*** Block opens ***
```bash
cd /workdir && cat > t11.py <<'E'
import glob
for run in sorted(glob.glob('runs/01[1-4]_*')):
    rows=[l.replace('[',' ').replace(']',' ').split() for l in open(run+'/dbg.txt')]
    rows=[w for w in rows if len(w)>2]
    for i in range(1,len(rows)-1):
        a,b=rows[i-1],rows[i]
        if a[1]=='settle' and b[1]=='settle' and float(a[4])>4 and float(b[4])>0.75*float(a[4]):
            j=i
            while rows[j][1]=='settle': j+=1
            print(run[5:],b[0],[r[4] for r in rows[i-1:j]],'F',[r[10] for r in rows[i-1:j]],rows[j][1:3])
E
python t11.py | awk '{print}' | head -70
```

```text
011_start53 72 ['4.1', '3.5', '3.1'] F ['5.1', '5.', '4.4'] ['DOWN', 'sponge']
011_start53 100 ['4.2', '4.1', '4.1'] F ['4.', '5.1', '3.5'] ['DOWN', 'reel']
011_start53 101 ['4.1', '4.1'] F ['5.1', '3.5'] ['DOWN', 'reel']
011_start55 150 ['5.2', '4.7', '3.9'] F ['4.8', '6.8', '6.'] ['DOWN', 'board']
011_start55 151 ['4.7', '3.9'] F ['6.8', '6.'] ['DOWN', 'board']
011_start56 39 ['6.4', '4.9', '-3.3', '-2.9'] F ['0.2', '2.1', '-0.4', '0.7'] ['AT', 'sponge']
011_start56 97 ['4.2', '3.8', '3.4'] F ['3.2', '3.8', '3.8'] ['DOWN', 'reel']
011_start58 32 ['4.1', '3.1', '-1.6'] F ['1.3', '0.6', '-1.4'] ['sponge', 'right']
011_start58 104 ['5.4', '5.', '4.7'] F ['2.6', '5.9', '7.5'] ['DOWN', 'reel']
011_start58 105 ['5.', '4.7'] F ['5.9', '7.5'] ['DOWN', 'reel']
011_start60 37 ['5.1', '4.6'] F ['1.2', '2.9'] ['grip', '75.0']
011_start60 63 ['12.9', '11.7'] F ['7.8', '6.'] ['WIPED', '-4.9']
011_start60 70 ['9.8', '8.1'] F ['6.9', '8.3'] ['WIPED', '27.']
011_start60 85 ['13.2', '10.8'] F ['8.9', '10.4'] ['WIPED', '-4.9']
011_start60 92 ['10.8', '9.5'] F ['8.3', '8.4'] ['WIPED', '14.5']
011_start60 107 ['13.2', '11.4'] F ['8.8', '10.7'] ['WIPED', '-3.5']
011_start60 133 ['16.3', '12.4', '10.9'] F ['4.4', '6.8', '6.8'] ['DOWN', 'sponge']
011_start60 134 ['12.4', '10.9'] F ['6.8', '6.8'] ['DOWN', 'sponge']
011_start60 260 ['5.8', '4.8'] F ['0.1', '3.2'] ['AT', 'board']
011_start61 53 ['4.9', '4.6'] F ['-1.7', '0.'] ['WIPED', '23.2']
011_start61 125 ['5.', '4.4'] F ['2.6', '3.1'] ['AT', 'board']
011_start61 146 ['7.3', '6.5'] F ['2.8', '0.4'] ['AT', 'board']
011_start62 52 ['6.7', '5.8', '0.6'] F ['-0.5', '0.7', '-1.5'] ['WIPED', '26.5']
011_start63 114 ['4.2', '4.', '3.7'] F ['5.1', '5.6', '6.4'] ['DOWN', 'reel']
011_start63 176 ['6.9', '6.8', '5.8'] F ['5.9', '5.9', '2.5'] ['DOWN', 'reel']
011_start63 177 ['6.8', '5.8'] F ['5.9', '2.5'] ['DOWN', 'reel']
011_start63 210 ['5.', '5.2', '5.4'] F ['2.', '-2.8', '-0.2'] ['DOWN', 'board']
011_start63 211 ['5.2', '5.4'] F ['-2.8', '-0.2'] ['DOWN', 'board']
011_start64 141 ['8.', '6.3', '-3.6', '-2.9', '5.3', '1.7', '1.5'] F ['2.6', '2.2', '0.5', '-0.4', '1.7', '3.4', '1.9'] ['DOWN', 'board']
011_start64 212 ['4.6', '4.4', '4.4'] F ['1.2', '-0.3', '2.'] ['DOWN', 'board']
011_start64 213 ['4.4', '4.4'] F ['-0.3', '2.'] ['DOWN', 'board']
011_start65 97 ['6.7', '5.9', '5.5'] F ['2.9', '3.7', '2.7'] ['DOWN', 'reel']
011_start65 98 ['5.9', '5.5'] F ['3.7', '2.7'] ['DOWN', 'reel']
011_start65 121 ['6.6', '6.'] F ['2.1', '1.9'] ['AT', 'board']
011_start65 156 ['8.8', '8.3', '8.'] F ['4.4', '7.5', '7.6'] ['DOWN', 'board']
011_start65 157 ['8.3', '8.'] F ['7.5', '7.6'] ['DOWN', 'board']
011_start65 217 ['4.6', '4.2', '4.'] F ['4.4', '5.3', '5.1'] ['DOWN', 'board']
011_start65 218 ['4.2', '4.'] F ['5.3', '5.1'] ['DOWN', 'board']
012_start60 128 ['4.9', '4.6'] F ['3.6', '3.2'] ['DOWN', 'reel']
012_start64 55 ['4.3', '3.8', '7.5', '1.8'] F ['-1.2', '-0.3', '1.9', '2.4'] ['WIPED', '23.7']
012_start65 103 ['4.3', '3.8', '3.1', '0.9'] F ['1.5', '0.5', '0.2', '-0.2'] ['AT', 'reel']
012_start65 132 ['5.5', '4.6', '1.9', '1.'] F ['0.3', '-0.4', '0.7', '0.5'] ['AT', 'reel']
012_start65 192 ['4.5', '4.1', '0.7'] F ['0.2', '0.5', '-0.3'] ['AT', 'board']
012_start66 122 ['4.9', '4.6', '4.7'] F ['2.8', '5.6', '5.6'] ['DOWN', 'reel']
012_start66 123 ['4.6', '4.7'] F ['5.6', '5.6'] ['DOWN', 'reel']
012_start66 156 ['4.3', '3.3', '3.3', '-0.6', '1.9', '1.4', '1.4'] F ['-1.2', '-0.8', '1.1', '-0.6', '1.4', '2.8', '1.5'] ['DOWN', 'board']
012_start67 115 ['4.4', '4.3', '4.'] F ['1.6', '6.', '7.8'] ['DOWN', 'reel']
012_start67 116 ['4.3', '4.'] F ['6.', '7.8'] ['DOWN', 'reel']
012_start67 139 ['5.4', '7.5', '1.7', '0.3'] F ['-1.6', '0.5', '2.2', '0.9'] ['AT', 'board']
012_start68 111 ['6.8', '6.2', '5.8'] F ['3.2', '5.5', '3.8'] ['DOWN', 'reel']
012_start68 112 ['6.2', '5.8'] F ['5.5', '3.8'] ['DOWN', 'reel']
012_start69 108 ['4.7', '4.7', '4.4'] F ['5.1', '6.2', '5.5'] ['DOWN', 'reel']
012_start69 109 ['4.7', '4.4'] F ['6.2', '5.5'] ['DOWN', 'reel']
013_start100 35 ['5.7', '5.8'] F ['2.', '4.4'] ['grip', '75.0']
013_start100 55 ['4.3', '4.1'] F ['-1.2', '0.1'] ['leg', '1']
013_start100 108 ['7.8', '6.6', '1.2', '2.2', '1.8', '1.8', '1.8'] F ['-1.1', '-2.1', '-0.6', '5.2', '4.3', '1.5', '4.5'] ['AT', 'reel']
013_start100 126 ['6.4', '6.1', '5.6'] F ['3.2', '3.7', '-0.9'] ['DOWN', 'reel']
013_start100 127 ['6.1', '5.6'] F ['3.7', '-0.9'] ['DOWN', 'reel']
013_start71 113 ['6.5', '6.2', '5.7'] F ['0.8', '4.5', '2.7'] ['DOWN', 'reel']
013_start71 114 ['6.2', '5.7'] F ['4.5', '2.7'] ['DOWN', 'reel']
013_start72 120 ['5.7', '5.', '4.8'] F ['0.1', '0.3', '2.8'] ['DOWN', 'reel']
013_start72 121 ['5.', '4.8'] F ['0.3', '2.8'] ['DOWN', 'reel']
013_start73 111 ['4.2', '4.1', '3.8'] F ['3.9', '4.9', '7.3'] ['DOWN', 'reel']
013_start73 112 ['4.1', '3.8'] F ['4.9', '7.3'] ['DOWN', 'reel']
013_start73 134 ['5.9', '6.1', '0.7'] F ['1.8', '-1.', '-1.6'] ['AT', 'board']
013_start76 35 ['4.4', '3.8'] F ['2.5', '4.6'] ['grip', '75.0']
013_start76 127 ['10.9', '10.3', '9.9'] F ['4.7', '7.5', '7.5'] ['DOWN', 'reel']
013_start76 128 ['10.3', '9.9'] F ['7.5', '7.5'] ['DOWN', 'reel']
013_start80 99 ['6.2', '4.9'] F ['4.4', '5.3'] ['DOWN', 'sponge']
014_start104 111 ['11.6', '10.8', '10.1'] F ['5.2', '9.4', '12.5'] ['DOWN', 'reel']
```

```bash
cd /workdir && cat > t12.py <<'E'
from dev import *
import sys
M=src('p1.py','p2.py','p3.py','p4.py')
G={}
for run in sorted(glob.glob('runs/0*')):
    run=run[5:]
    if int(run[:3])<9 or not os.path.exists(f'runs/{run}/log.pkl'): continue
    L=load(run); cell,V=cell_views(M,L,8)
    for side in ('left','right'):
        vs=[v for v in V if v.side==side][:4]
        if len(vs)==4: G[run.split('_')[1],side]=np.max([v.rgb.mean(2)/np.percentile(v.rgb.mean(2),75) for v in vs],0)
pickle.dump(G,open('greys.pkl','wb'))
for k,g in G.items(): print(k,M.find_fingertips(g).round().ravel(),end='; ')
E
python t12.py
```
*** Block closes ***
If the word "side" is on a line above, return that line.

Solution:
    for side in ('left','right'):
        vs=[v for v in V if v.side==side][:4]
        if len(vs)==4: G[run.split('_')[1],side]=np.max([v.rgb.mean(2)/np.percentile(v.rgb.mean(2),75) for v in vs],0)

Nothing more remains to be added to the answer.